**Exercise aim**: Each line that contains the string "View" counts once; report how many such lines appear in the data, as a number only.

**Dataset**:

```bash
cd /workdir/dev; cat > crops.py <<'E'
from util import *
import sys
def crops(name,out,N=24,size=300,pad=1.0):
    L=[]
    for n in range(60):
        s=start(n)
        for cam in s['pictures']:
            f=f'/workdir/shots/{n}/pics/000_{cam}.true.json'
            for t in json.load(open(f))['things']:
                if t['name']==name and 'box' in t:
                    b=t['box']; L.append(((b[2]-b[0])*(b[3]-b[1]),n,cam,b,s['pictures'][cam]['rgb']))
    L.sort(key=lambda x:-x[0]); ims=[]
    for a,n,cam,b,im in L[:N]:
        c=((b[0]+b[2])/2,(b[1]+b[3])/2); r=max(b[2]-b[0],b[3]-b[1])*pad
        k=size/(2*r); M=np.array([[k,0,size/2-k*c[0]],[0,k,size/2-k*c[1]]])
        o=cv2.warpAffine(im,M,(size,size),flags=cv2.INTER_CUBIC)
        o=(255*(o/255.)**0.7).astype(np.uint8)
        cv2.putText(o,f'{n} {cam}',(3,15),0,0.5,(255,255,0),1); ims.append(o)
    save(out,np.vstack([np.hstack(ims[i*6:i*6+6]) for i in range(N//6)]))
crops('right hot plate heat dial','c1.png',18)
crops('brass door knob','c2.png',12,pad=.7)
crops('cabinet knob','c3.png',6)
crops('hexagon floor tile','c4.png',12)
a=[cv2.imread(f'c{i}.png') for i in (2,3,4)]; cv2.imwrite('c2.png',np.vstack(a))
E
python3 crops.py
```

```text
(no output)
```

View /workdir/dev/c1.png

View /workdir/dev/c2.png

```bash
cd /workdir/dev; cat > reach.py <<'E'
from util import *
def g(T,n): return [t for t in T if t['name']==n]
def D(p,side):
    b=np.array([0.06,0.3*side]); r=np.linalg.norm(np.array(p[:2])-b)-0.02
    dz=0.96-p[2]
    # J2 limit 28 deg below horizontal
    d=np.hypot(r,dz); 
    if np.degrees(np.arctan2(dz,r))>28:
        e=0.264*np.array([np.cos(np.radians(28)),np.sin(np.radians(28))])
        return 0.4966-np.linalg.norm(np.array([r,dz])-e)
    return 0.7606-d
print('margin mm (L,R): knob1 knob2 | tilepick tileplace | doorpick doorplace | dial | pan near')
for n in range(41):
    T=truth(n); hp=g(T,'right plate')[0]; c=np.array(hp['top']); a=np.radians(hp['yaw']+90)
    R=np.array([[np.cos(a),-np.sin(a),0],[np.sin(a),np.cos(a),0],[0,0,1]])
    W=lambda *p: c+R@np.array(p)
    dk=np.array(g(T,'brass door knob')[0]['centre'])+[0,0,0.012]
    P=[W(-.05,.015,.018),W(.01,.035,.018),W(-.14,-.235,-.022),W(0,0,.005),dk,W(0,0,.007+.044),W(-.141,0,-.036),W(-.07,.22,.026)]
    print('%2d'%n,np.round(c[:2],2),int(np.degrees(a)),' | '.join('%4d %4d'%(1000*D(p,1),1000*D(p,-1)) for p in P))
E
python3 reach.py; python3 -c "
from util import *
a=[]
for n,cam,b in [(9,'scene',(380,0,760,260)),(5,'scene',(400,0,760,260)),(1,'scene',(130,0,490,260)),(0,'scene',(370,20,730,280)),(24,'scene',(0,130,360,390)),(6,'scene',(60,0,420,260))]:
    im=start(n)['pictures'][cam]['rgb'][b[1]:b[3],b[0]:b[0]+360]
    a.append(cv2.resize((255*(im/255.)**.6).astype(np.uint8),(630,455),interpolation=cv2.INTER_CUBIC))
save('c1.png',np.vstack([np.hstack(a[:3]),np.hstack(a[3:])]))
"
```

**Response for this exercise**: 2